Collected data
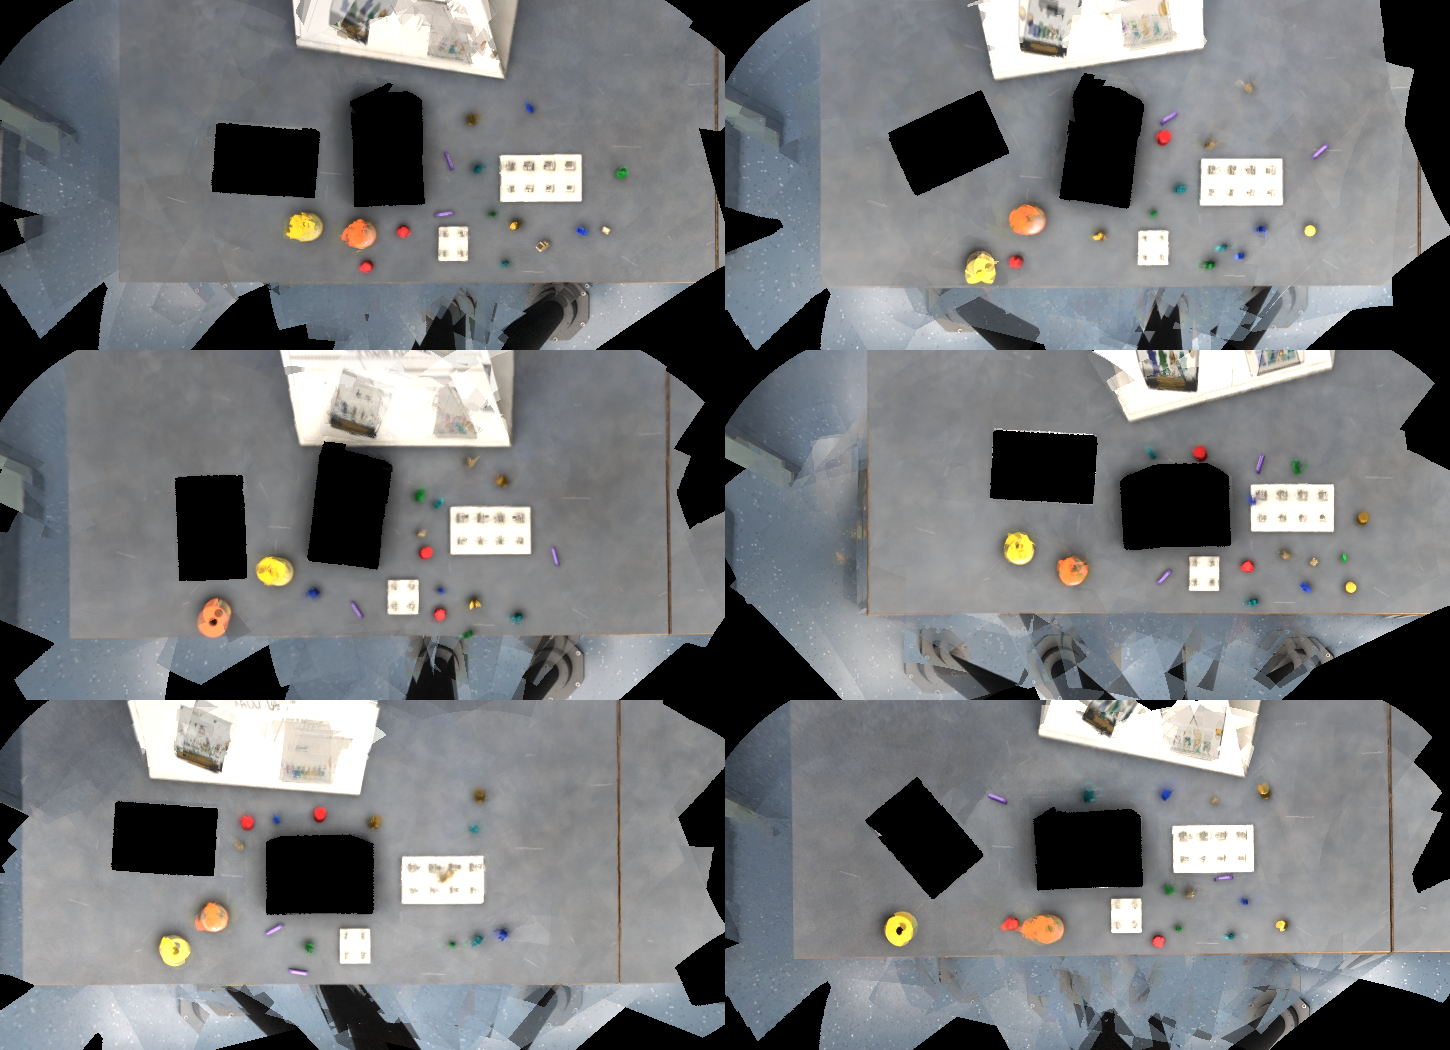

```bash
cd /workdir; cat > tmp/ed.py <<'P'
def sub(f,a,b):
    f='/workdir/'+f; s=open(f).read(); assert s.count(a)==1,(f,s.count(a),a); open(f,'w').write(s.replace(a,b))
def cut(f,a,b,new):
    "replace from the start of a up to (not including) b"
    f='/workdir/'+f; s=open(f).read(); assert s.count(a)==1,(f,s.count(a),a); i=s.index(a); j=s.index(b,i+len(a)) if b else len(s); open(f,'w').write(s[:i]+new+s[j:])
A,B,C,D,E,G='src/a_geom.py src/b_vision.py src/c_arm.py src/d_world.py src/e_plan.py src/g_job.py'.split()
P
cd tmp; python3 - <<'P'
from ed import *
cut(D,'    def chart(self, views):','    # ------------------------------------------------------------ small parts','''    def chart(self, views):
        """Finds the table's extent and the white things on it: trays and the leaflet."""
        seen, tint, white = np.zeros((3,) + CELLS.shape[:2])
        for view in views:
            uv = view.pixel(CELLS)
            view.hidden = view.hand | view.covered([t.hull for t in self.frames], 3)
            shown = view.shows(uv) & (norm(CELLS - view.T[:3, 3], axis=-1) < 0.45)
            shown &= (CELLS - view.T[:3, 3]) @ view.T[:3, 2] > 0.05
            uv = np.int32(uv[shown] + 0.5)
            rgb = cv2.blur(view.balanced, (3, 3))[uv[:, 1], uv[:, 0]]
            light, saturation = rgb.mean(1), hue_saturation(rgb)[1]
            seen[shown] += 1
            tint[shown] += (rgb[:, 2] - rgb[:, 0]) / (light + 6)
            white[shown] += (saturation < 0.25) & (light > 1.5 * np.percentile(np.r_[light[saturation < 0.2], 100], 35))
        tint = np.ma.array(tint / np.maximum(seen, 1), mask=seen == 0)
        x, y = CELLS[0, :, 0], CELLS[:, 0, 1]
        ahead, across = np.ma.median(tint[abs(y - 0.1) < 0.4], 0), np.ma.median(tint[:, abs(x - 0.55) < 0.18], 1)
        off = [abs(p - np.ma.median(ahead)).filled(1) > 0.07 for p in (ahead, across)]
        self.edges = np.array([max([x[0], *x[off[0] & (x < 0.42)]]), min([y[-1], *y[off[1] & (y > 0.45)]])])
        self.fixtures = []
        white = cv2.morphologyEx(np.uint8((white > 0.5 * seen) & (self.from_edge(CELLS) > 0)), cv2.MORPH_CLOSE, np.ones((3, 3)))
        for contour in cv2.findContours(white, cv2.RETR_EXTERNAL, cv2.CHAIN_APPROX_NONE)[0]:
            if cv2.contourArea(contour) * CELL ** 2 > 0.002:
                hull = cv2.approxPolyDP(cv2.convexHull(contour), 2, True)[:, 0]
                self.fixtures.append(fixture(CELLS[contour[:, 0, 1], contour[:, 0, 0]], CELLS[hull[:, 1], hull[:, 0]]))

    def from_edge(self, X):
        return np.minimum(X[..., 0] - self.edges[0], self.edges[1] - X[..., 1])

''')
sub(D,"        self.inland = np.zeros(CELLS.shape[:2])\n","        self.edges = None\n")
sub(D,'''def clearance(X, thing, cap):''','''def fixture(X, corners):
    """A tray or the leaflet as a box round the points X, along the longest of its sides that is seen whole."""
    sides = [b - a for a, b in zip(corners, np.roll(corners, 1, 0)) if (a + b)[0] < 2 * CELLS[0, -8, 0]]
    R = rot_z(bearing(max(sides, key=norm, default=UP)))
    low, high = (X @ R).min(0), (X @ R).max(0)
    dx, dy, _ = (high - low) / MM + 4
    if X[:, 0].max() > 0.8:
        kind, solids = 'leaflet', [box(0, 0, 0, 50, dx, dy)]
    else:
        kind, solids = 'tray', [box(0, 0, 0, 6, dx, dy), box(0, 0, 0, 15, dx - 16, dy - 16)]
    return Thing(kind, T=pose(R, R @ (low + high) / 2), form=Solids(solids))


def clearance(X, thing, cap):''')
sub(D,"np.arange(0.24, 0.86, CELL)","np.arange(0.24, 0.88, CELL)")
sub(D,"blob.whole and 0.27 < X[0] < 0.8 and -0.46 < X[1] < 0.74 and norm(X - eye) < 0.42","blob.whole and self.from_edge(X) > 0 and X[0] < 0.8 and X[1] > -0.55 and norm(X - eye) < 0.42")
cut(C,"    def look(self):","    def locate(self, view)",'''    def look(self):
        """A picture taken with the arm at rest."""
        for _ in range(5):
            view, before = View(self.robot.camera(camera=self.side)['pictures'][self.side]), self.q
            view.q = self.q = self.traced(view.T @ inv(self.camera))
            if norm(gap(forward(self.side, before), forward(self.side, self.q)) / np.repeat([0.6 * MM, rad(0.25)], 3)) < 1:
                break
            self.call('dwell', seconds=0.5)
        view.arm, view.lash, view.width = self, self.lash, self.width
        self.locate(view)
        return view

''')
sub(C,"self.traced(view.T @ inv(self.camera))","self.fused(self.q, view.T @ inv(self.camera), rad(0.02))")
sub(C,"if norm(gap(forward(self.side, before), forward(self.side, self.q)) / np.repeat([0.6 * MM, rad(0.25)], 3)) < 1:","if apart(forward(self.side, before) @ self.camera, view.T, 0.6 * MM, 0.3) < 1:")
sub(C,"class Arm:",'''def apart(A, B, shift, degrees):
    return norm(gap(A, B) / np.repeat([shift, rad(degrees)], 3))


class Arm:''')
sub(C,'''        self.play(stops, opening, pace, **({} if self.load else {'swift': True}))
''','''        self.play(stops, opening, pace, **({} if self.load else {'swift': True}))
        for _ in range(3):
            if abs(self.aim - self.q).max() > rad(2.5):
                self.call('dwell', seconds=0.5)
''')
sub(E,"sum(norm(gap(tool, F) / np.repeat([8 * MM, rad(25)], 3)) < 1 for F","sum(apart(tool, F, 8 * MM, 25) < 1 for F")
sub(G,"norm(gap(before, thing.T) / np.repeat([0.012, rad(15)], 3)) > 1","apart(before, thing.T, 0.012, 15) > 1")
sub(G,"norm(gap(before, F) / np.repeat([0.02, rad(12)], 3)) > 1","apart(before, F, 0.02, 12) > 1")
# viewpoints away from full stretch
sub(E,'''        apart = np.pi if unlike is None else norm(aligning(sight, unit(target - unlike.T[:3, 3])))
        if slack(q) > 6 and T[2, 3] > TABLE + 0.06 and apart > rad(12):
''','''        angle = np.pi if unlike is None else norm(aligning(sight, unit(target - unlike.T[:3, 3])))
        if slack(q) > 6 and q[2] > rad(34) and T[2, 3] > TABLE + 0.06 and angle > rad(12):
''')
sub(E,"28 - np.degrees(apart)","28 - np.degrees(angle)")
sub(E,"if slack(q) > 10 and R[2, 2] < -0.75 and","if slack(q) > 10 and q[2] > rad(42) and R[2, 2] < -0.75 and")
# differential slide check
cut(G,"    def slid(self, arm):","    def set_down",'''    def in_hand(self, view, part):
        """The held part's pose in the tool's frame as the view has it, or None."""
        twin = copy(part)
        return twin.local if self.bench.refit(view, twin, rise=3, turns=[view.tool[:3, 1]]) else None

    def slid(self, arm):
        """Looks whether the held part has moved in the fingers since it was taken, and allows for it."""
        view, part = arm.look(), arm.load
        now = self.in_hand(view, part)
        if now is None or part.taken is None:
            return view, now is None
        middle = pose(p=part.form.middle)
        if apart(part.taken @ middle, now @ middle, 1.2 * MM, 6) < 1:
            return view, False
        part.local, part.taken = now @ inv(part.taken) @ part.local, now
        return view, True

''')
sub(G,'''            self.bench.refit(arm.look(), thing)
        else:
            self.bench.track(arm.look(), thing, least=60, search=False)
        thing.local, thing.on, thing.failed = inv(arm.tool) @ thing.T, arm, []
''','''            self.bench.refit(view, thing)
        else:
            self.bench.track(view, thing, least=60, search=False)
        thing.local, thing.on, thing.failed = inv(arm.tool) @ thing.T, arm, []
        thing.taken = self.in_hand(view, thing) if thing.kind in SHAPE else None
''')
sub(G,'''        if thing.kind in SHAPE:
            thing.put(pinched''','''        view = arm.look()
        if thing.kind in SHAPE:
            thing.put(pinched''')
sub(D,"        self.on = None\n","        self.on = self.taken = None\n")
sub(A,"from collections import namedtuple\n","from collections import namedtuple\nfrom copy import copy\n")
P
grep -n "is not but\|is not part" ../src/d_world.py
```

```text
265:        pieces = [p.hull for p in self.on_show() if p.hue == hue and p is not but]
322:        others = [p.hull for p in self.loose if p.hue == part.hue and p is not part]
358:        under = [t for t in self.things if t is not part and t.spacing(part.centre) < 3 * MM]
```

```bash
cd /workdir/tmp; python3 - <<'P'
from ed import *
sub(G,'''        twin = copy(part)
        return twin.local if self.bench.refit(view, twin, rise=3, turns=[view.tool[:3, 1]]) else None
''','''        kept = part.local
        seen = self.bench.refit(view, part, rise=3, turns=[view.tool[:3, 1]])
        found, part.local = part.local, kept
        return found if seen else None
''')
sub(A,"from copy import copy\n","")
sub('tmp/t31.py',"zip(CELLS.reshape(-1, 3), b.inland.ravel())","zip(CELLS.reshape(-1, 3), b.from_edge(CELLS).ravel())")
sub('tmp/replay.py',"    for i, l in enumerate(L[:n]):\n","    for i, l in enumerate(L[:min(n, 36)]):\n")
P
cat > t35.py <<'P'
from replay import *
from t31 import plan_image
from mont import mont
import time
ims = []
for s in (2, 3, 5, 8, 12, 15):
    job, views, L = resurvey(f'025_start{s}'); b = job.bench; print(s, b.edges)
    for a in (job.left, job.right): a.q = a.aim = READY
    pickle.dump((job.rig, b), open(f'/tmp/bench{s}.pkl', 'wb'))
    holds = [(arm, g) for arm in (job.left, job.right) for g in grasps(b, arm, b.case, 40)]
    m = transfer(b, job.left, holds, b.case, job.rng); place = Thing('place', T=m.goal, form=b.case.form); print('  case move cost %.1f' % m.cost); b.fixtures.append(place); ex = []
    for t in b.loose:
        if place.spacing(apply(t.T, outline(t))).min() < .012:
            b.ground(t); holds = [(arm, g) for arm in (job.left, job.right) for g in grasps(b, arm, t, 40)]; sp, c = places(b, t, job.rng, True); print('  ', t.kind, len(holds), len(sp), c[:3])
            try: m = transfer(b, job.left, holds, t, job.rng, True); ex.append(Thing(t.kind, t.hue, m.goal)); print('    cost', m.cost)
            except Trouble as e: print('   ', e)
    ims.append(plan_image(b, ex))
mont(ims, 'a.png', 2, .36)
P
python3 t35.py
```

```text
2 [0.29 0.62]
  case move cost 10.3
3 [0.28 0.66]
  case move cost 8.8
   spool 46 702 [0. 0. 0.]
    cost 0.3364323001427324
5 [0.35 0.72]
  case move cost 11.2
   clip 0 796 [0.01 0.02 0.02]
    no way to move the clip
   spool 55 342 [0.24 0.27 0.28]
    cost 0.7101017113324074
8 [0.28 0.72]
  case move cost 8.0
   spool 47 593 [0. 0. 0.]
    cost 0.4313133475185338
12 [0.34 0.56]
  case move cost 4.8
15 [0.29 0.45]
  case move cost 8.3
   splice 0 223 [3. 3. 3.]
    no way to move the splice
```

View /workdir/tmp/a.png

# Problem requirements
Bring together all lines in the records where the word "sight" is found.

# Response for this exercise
sub(E,'''        apart = np.pi if unlike is None else norm(aligning(sight, unit(target - unlike.T[:3, 3])))
''','''        angle = np.pi if unlike is None else norm(aligning(sight, unit(target - unlike.T[:3, 3])))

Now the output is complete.